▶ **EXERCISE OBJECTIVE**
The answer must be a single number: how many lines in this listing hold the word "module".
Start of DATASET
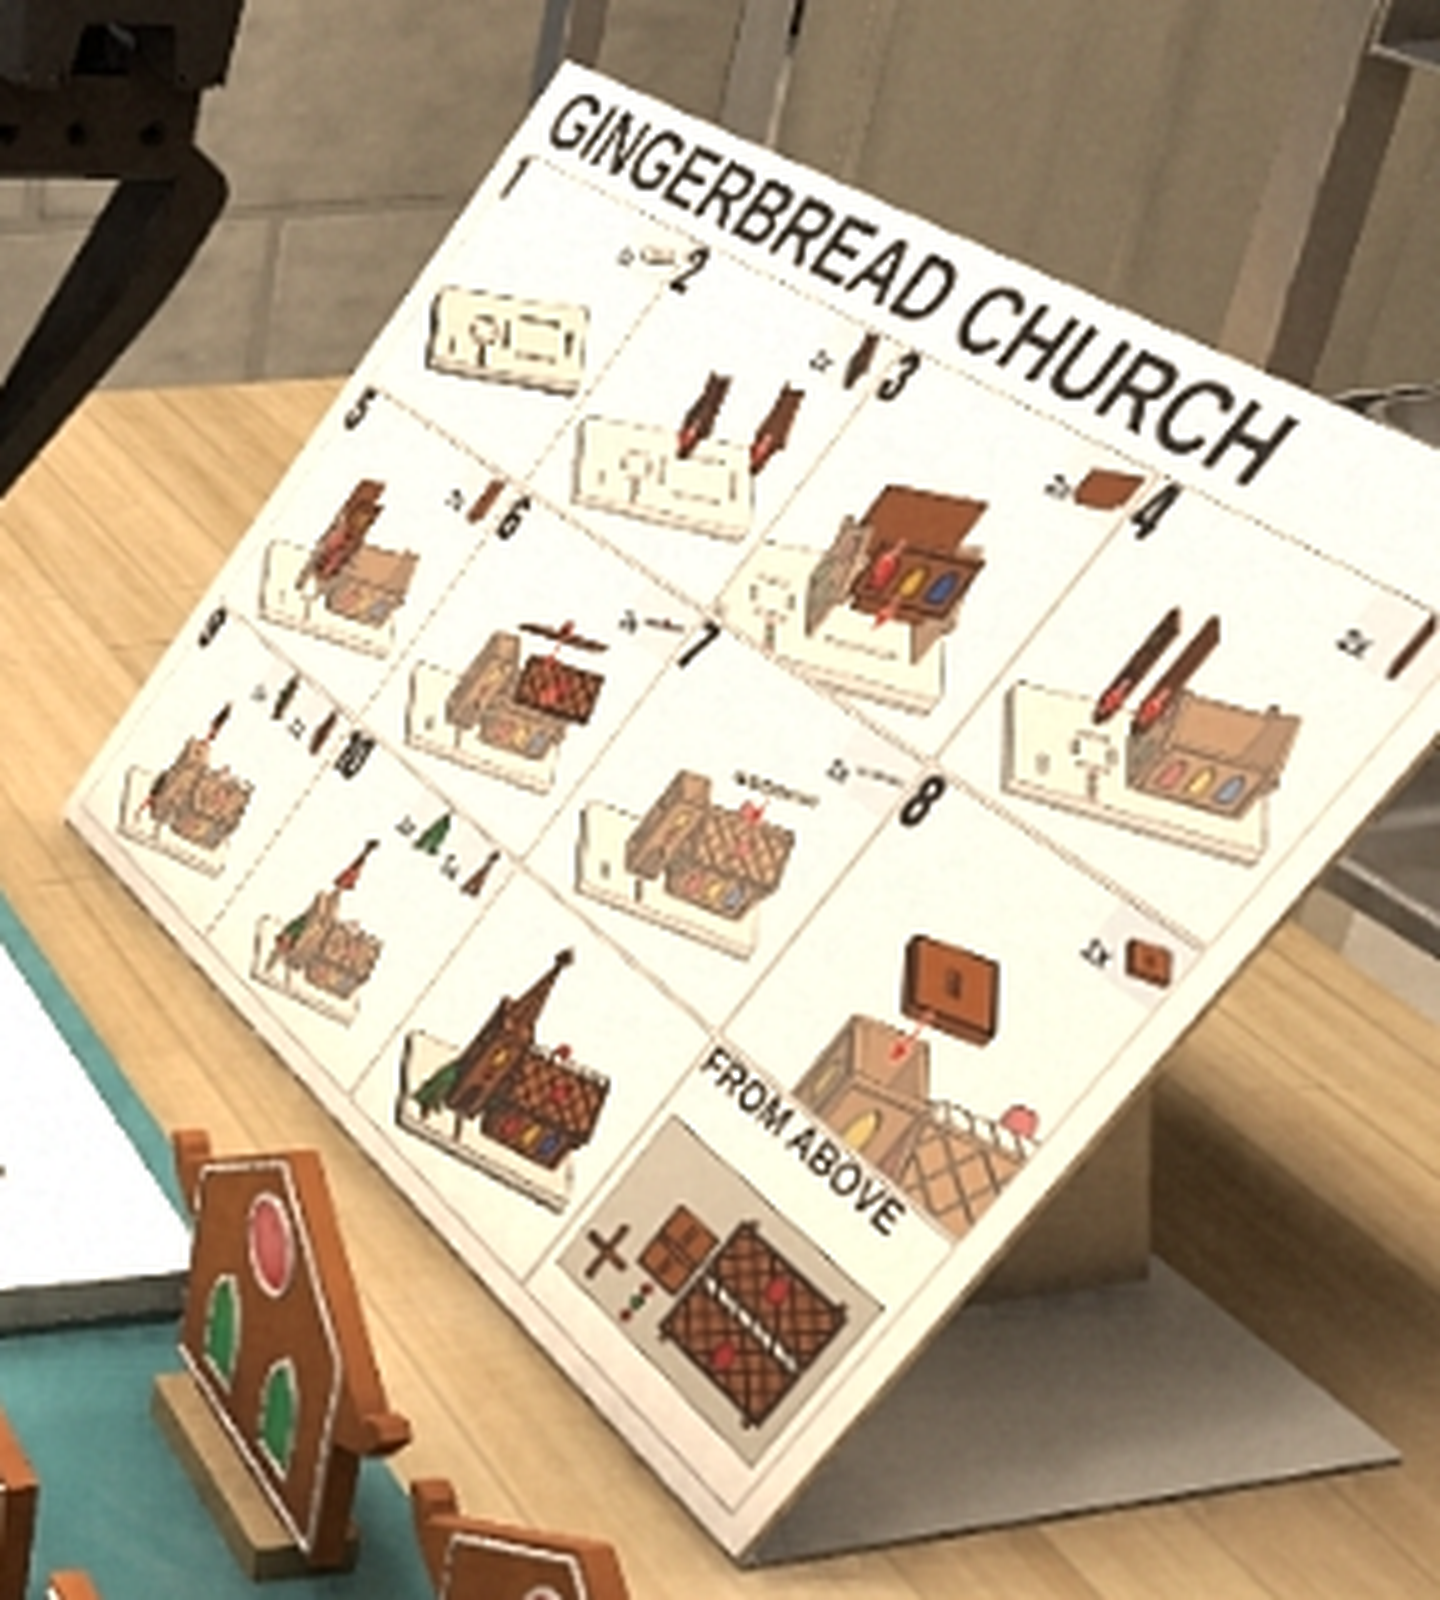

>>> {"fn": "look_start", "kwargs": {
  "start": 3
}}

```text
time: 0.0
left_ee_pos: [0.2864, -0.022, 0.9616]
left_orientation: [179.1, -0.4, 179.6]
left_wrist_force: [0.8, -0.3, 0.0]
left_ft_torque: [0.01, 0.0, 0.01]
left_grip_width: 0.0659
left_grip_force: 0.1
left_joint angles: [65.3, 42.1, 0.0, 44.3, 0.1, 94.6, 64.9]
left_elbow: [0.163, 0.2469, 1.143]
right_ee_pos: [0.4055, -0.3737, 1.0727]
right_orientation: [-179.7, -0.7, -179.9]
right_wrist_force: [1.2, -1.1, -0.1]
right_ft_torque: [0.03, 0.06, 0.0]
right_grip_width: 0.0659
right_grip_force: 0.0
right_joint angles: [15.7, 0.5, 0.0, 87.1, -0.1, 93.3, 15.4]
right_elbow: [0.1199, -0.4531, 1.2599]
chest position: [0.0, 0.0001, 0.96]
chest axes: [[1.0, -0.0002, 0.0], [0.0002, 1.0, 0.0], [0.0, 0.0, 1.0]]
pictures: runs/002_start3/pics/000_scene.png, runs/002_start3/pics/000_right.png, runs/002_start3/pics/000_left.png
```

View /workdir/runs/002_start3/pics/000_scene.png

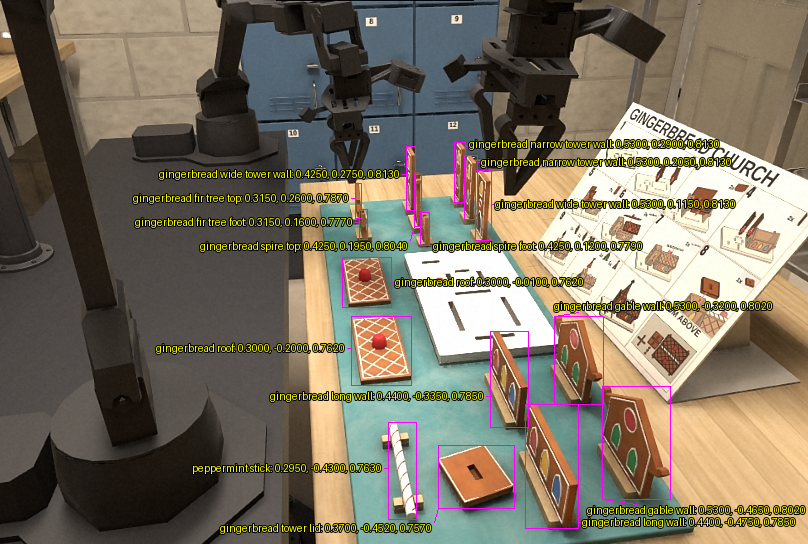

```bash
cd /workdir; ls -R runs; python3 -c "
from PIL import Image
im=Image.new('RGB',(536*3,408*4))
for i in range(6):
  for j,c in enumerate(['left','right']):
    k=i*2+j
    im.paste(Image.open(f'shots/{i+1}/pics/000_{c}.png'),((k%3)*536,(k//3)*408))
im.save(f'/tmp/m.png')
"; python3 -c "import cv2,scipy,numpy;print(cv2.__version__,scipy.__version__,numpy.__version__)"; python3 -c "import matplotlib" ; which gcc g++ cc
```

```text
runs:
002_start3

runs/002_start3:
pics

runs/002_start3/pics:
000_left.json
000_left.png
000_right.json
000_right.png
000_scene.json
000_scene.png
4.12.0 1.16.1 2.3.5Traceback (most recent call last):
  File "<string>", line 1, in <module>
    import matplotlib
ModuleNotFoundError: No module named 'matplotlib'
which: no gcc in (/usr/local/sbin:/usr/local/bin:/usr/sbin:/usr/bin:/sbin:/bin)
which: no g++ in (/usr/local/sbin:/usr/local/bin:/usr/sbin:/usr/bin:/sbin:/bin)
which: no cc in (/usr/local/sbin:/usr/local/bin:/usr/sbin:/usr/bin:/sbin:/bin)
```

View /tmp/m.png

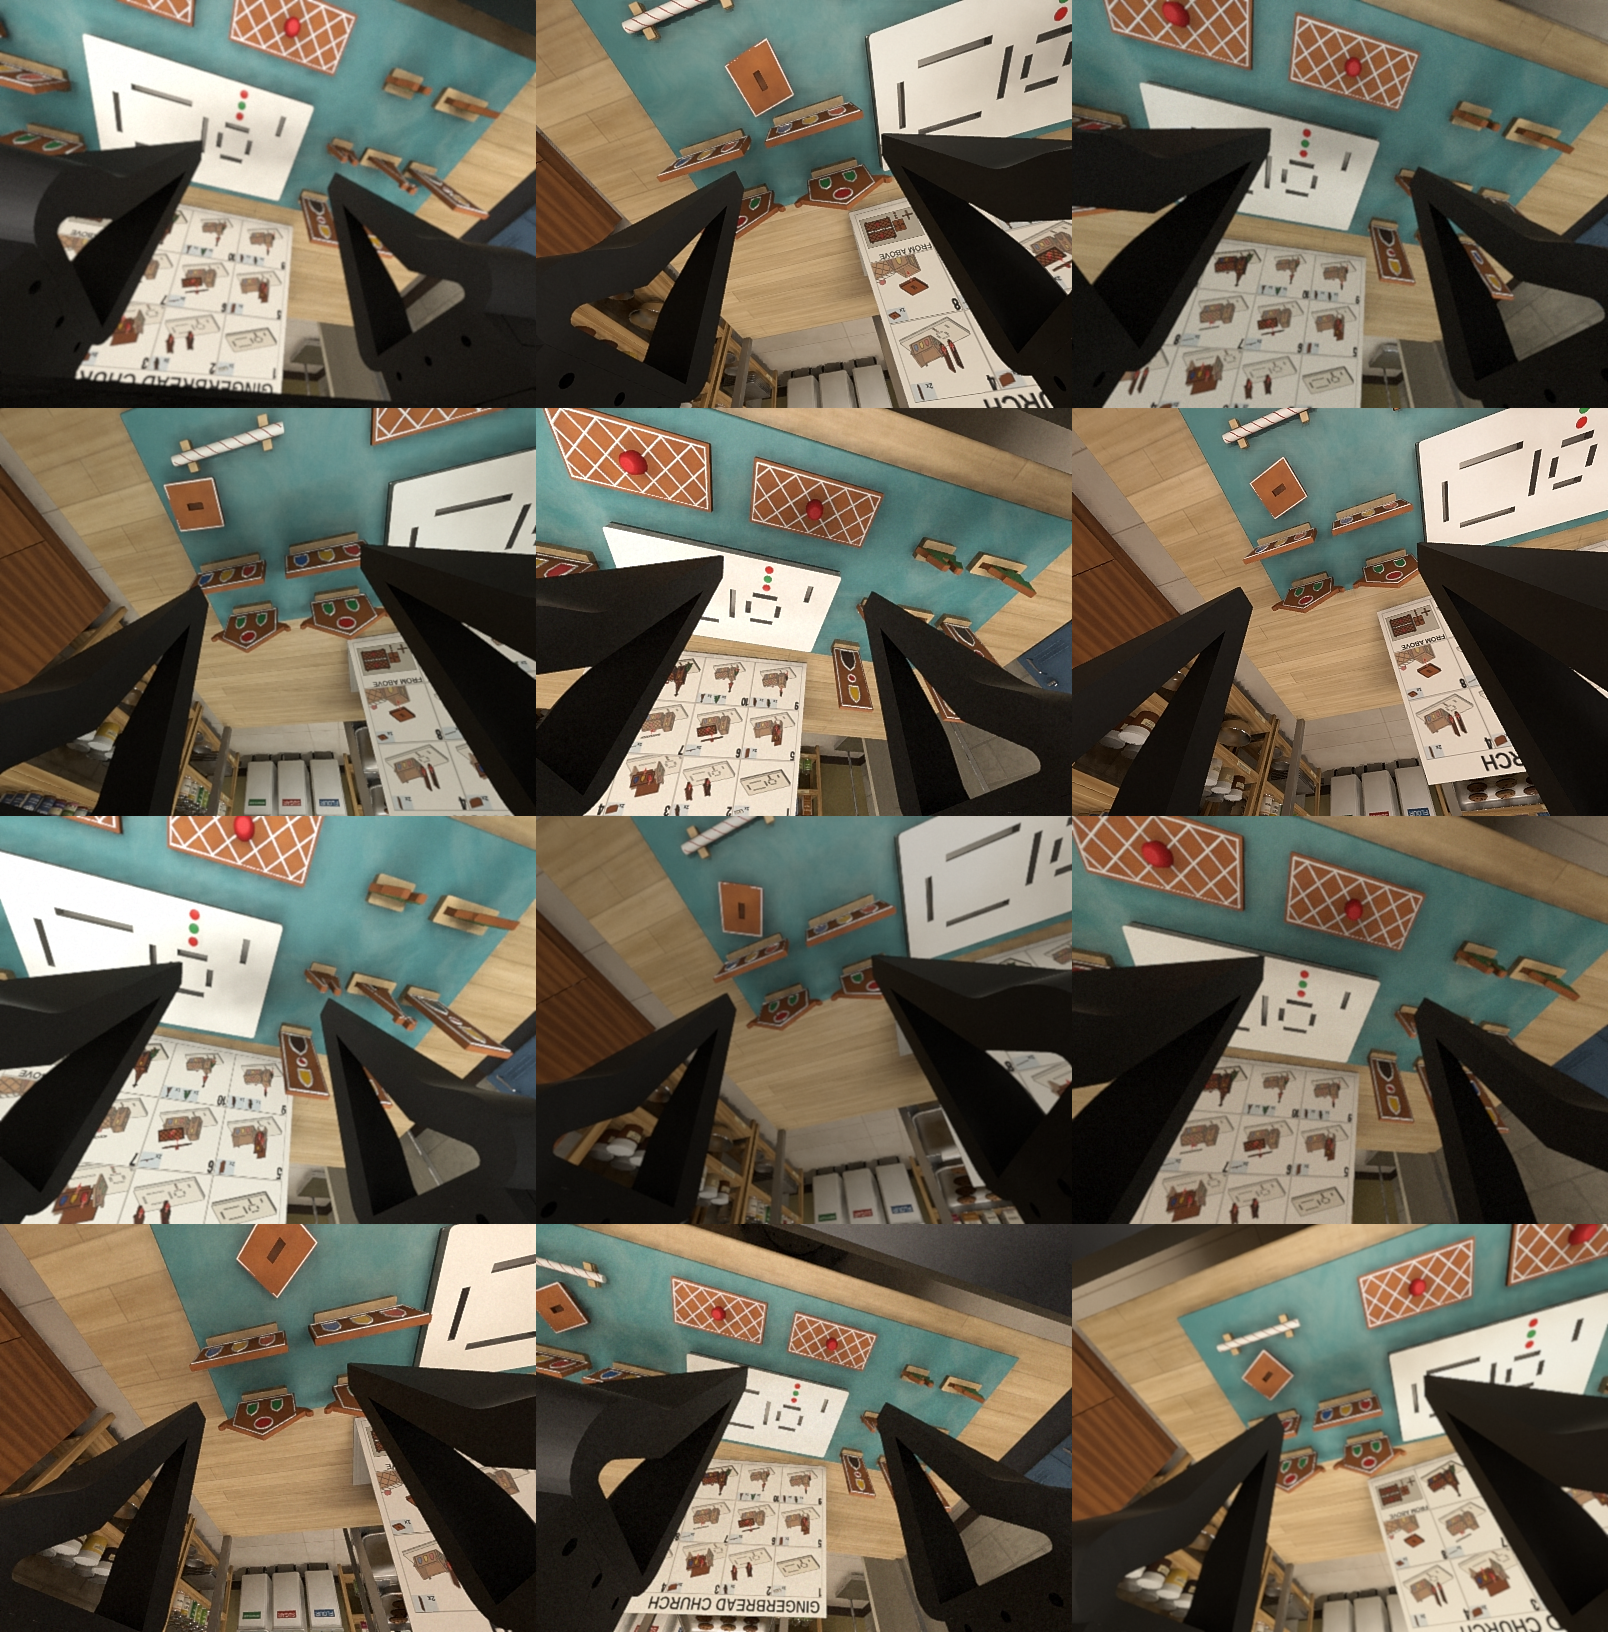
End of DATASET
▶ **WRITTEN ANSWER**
2